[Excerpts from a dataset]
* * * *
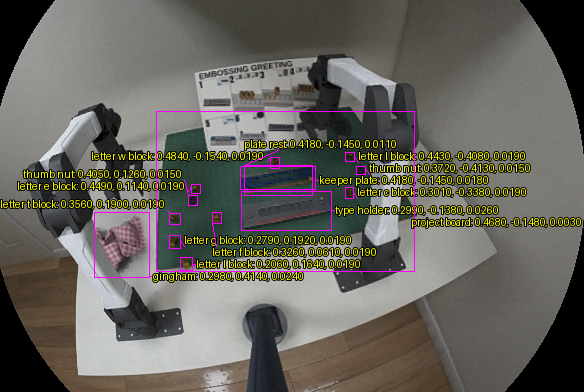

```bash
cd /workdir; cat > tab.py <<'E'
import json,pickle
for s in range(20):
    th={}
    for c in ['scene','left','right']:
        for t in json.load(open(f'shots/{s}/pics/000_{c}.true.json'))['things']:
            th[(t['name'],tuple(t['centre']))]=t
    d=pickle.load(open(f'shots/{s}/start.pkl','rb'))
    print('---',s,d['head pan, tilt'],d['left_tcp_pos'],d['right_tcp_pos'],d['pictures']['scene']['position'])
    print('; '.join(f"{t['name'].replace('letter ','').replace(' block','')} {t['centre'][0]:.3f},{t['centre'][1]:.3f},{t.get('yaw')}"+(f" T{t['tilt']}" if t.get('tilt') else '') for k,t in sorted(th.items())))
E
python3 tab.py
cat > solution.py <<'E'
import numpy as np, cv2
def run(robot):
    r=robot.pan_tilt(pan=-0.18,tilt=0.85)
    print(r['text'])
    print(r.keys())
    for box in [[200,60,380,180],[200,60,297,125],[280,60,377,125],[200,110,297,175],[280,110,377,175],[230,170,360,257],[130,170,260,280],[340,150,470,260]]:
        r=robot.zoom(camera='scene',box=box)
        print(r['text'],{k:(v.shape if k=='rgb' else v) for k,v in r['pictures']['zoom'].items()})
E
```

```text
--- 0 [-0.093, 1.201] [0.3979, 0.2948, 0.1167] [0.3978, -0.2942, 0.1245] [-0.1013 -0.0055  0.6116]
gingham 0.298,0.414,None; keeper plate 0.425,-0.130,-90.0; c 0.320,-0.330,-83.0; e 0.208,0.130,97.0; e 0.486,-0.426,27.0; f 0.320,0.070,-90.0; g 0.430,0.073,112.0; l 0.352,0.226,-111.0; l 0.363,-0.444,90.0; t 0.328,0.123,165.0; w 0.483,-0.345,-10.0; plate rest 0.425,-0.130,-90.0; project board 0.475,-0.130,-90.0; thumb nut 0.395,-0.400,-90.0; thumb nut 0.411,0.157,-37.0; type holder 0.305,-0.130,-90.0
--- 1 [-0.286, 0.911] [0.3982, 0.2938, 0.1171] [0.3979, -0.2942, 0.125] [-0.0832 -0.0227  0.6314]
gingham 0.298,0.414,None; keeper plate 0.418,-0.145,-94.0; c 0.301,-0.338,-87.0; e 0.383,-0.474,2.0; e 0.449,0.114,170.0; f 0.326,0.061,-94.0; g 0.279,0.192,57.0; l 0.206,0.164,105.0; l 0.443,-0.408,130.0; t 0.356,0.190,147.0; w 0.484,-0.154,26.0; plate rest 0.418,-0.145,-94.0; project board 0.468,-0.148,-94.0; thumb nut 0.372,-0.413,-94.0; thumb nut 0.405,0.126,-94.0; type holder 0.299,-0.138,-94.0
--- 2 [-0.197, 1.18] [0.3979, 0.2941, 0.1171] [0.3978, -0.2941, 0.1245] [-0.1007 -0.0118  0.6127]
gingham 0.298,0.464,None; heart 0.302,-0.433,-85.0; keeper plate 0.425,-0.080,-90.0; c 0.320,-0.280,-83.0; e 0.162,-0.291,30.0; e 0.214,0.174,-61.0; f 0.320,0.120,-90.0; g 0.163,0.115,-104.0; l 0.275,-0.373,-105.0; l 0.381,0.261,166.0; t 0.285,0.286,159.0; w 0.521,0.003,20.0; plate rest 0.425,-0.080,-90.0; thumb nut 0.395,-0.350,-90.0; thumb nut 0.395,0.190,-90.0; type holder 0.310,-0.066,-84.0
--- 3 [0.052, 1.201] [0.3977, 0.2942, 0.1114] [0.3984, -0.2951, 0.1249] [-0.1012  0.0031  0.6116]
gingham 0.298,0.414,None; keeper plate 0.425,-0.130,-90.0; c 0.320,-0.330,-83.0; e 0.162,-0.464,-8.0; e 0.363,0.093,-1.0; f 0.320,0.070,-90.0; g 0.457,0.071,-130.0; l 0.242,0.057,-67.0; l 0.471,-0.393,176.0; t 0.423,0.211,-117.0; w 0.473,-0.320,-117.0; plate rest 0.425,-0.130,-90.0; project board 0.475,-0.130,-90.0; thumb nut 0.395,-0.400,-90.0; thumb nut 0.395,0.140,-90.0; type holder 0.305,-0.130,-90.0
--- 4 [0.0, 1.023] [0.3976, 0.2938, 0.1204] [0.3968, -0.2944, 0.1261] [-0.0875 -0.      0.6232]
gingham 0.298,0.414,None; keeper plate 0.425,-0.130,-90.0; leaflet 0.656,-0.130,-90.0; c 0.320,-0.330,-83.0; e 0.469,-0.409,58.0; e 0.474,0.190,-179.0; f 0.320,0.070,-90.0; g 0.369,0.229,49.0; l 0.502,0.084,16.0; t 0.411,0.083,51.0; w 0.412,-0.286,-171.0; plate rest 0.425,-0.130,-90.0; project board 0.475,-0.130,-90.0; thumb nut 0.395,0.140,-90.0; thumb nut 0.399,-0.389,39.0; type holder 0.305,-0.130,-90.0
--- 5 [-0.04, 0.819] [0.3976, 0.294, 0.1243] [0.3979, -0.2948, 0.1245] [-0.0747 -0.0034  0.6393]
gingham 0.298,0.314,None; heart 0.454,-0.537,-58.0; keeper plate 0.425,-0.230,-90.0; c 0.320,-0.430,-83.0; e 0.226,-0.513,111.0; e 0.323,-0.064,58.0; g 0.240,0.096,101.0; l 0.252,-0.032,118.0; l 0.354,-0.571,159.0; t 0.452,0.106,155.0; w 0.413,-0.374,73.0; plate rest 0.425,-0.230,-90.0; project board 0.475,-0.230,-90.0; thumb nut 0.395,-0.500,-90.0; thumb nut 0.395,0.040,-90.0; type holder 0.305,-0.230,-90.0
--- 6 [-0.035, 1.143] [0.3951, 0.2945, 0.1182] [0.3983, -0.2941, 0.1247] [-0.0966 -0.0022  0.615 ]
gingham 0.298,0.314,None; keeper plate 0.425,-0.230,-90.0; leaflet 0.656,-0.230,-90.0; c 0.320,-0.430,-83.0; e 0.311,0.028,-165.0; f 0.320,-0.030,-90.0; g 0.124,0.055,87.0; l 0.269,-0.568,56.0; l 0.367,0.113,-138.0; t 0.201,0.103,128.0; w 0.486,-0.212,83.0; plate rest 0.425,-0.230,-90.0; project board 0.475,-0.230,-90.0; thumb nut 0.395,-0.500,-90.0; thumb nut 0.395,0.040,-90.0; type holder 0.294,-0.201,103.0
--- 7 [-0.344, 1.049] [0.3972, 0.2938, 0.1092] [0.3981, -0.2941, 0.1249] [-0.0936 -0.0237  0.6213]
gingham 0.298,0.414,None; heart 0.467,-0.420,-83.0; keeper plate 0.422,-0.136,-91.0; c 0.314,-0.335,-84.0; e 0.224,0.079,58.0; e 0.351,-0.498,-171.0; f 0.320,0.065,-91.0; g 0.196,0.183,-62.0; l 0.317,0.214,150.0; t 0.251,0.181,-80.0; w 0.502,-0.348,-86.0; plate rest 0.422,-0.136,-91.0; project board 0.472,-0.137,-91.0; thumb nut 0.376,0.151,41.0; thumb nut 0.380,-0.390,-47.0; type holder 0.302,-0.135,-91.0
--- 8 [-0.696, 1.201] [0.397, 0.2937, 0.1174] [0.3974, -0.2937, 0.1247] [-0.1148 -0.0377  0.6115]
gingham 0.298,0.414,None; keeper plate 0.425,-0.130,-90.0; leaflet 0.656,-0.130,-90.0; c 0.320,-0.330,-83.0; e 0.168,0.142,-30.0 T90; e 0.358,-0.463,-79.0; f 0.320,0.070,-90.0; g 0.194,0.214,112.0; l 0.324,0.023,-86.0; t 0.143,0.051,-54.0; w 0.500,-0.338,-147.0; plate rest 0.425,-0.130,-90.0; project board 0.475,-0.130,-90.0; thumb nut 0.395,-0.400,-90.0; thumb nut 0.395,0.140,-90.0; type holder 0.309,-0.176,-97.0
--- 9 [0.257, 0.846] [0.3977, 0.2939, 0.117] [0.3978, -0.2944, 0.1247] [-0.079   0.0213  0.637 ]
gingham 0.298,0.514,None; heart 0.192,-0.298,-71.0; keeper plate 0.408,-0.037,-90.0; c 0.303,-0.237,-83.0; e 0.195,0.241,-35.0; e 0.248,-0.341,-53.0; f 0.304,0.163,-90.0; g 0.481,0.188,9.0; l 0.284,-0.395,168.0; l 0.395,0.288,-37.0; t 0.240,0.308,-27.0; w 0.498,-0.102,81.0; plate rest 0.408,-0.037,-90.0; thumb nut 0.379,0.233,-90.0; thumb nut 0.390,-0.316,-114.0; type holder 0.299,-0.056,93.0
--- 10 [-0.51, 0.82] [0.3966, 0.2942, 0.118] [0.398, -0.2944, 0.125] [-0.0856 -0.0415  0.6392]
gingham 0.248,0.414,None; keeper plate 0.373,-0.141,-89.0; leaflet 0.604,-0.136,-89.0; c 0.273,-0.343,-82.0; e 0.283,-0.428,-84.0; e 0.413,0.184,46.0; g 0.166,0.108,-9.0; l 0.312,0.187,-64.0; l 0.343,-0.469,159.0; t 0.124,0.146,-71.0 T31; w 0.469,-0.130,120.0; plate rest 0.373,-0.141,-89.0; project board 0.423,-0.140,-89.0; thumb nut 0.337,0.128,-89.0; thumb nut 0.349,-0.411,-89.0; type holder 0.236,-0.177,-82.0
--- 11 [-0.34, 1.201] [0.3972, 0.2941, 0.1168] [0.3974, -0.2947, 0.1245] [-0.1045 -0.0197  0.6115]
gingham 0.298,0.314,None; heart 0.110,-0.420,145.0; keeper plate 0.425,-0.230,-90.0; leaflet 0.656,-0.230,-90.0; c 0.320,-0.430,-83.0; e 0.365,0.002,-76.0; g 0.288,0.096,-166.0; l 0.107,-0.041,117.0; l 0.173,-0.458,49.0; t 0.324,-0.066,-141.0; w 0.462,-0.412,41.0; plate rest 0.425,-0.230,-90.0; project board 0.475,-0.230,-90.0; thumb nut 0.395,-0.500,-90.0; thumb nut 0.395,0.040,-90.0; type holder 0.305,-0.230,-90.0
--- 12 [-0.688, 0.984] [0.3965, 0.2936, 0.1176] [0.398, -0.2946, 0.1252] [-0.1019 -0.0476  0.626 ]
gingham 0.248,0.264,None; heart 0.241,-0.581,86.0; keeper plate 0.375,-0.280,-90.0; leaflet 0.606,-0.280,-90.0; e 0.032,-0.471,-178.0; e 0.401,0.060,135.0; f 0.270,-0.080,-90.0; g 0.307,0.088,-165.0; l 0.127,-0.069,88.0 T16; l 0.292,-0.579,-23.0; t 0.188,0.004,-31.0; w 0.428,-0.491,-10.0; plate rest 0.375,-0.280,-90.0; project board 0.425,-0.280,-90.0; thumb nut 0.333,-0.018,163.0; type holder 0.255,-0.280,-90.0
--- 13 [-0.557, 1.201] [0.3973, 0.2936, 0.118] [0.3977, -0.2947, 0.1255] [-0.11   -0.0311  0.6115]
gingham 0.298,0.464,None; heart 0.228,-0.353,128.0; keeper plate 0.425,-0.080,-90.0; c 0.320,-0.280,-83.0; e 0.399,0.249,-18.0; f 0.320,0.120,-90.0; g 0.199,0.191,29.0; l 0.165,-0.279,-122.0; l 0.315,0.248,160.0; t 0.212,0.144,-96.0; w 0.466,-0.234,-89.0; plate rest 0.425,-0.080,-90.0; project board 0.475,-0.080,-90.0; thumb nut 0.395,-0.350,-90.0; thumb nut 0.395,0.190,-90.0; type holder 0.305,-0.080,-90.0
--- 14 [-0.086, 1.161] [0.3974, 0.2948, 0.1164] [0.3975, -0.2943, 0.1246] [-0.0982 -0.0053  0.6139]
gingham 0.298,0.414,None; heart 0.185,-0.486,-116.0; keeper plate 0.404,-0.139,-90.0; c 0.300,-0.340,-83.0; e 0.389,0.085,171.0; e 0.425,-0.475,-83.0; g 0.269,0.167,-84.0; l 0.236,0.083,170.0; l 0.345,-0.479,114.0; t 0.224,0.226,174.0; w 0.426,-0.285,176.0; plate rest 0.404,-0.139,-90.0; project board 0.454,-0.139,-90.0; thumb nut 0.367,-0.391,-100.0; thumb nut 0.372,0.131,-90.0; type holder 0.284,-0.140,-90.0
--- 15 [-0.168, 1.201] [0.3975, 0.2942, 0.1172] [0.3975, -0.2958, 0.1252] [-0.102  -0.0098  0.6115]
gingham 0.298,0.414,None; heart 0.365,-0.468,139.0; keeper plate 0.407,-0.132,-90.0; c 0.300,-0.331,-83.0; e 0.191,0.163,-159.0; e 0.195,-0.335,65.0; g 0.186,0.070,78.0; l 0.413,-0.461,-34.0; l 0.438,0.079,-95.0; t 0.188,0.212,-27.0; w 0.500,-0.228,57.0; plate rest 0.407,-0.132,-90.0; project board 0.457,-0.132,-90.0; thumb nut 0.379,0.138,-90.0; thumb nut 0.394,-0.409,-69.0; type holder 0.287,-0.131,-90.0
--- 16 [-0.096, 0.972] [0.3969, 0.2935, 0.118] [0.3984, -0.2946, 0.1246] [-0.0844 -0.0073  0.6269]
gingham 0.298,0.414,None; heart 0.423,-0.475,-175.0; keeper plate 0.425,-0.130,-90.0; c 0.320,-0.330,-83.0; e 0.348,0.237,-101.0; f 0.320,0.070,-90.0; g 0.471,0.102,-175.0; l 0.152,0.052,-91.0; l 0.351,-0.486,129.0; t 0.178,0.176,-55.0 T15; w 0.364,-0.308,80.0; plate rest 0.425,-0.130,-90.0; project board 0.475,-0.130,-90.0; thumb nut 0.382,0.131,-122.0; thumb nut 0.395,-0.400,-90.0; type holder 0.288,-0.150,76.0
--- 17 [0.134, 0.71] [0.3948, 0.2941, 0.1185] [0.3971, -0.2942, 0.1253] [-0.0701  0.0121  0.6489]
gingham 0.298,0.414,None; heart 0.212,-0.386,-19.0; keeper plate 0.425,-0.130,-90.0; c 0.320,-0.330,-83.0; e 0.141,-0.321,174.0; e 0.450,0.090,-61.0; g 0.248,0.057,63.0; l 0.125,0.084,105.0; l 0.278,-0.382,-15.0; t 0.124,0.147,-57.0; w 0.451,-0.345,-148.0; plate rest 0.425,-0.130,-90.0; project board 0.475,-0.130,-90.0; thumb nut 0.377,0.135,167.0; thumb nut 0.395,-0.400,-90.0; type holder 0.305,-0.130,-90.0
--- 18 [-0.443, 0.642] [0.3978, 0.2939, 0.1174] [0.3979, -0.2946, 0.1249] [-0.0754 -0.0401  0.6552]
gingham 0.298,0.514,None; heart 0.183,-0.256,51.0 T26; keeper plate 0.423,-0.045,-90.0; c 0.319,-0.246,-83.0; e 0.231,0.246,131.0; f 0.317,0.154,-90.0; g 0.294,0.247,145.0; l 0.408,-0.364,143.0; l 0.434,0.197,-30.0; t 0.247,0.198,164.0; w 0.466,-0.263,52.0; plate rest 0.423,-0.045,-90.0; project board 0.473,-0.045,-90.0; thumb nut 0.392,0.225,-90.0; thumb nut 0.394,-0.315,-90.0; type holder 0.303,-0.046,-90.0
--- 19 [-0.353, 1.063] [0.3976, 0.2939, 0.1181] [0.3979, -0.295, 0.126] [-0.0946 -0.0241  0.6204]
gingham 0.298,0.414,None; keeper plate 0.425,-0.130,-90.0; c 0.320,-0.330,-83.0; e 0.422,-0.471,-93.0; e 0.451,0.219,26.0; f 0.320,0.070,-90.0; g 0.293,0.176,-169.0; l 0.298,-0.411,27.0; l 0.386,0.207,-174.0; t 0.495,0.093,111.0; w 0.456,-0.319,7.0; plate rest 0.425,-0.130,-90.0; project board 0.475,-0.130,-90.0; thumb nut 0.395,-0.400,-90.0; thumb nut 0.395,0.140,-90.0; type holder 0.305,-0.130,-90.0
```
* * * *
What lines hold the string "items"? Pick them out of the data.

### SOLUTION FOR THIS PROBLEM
    print('; '.join(f"{t['name'].replace('letter ','').replace(' block','')} {t['centre'][0]:.3f},{t['centre'][1]:.3f},{t.get('yaw')}"+(f" T{t['tilt']}" if t.get('tilt') else '') for k,t in sorted(th.items())))
        print(r['text'],{k:(v.shape if k=='rgb' else v) for k,v in r['pictures']['zoom'].items()})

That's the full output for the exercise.